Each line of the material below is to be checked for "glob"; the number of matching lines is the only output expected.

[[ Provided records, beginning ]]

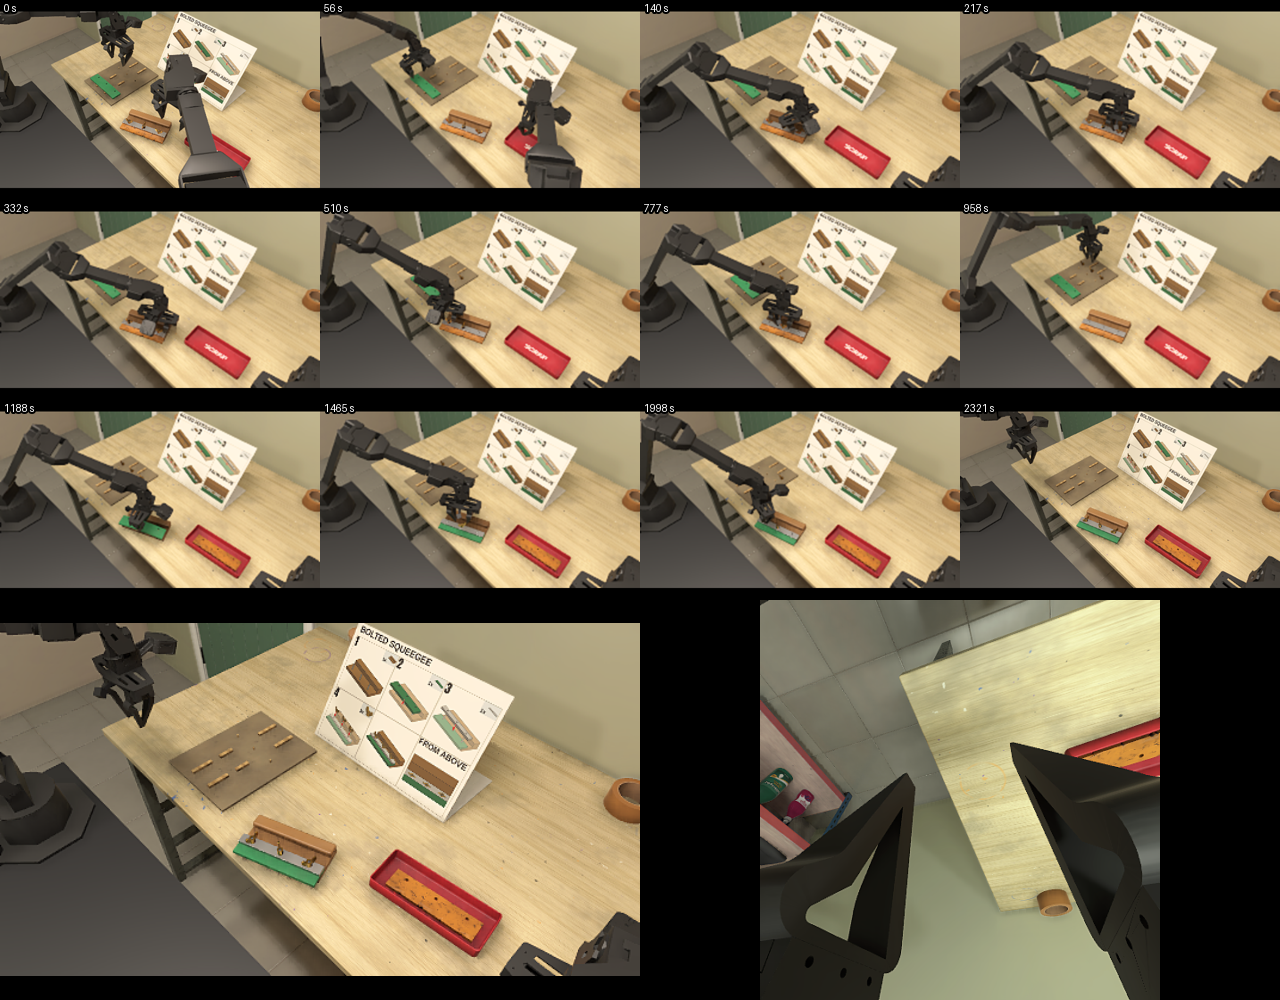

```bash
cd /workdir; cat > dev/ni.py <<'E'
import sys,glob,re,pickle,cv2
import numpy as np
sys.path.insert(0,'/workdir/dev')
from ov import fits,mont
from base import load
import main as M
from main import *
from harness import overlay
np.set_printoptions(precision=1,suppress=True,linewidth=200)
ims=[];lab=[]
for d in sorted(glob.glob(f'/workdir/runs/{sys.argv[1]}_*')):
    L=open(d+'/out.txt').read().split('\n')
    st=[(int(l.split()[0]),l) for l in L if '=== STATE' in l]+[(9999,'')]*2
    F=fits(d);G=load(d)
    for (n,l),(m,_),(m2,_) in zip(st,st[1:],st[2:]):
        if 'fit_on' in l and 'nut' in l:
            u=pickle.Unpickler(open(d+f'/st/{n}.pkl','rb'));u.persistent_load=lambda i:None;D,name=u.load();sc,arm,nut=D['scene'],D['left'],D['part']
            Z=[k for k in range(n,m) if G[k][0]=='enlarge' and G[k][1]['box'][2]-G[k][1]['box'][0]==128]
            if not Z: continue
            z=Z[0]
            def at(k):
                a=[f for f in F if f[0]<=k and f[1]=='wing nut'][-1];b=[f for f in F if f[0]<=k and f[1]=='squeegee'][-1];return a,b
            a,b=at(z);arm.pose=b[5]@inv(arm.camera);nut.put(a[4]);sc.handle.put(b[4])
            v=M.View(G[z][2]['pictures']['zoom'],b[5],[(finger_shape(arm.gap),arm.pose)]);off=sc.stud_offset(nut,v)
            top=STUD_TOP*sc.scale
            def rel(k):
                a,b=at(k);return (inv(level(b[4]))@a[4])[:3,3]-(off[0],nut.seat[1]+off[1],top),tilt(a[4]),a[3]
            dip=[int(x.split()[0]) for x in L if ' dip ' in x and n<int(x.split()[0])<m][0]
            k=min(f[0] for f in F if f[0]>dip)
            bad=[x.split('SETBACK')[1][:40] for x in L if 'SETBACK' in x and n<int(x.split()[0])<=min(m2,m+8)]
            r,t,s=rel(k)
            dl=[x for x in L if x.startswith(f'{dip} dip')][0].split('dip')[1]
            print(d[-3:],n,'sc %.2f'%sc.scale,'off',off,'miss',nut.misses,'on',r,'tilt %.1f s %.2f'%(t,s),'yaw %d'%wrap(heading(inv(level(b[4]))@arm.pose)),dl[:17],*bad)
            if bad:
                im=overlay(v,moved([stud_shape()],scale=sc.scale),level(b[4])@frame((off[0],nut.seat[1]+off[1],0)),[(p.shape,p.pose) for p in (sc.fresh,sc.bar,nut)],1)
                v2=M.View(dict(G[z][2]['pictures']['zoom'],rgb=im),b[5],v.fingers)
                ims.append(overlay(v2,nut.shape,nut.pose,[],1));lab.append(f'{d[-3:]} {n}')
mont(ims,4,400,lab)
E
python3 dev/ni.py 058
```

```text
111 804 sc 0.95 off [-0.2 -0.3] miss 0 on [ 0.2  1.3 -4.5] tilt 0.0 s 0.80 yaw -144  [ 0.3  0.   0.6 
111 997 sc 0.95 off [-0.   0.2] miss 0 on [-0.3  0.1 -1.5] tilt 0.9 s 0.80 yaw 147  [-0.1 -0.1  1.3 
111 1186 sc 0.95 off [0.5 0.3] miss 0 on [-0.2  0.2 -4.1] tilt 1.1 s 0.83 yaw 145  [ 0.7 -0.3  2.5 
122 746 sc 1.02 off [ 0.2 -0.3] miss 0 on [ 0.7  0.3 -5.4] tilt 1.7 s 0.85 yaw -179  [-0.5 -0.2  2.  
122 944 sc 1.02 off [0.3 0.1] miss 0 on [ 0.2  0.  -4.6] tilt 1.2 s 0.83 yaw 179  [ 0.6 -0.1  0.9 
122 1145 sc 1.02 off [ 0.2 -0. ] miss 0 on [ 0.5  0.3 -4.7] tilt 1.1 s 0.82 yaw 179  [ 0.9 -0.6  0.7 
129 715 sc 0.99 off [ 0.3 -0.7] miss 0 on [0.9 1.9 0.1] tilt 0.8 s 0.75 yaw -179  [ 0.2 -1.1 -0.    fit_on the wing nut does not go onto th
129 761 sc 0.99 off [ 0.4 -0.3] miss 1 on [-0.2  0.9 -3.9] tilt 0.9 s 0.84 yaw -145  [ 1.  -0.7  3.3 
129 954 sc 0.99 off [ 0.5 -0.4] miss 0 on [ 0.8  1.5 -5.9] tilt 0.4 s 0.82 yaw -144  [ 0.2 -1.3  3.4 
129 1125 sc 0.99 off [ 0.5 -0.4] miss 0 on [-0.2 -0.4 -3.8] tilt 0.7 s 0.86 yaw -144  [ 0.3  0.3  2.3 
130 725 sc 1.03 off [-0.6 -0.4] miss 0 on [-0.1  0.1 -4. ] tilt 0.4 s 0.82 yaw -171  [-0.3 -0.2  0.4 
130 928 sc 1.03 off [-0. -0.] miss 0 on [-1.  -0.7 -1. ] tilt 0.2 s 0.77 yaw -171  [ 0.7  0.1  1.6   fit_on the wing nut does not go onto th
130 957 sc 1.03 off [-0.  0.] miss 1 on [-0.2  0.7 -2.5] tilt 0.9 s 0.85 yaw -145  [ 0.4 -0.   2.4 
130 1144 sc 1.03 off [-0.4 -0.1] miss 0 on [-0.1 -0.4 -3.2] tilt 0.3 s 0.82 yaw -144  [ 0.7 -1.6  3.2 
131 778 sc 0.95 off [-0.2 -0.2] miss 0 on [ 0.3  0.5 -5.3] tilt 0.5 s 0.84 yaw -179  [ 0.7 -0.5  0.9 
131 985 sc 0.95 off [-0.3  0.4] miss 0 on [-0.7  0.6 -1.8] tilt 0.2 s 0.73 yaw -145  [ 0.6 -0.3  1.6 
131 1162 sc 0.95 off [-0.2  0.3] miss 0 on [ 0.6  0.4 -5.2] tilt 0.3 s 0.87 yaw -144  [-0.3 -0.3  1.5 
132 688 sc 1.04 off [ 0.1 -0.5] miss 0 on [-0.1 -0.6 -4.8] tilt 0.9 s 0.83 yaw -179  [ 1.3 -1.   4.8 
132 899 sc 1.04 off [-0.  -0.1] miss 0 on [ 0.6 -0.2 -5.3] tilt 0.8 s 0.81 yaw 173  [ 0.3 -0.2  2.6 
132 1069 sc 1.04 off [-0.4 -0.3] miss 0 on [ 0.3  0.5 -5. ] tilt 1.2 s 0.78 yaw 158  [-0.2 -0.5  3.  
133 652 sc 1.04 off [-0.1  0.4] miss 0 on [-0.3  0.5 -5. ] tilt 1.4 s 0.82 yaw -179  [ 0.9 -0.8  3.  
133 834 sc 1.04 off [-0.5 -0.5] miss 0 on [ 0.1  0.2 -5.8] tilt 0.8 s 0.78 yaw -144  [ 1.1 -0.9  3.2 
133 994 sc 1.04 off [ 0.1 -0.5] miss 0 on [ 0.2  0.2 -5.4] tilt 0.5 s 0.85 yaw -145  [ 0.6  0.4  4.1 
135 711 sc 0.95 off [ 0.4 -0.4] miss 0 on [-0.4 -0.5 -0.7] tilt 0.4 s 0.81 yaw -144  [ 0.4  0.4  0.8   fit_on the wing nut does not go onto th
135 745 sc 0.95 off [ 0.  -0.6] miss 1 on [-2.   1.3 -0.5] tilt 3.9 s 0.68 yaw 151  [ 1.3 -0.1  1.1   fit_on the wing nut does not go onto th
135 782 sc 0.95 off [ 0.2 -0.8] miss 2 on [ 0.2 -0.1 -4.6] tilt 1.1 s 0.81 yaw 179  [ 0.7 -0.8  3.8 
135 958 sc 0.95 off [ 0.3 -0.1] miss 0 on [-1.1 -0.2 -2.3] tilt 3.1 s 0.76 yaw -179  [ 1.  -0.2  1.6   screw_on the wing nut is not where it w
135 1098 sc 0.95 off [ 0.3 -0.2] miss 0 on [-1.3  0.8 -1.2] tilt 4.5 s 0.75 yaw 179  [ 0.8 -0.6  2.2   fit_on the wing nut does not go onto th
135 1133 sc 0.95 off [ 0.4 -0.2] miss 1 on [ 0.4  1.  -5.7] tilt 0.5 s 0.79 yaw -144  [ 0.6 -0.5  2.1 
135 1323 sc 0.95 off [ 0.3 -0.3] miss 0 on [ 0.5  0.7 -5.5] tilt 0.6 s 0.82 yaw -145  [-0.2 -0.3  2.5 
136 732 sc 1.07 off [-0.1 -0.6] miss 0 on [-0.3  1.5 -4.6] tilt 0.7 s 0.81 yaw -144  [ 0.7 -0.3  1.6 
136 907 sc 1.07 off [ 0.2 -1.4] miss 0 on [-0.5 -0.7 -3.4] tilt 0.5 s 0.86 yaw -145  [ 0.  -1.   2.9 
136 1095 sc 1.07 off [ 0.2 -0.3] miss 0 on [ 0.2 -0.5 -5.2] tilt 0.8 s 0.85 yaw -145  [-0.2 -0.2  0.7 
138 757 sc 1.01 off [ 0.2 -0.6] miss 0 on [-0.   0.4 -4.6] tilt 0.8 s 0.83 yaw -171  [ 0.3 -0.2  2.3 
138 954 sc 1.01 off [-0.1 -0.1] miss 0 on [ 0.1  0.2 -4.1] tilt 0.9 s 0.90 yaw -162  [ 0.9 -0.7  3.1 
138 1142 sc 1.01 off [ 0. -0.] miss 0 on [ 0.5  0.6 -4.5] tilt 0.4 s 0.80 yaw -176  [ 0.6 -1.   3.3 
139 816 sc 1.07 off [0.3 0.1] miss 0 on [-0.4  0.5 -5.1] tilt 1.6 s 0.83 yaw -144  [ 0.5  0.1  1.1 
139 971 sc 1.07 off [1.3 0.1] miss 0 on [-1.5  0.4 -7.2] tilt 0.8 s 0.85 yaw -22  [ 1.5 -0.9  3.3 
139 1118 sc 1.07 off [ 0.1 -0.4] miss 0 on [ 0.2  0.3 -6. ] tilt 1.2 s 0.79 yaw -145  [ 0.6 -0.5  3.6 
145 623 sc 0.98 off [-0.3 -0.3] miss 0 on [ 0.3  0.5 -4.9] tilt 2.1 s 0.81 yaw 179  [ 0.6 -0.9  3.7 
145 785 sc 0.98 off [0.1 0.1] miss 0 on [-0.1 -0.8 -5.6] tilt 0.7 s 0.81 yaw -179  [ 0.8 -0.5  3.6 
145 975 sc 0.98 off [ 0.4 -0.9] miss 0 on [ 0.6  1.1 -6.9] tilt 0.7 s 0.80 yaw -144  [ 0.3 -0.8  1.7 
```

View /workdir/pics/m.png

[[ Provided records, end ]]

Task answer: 2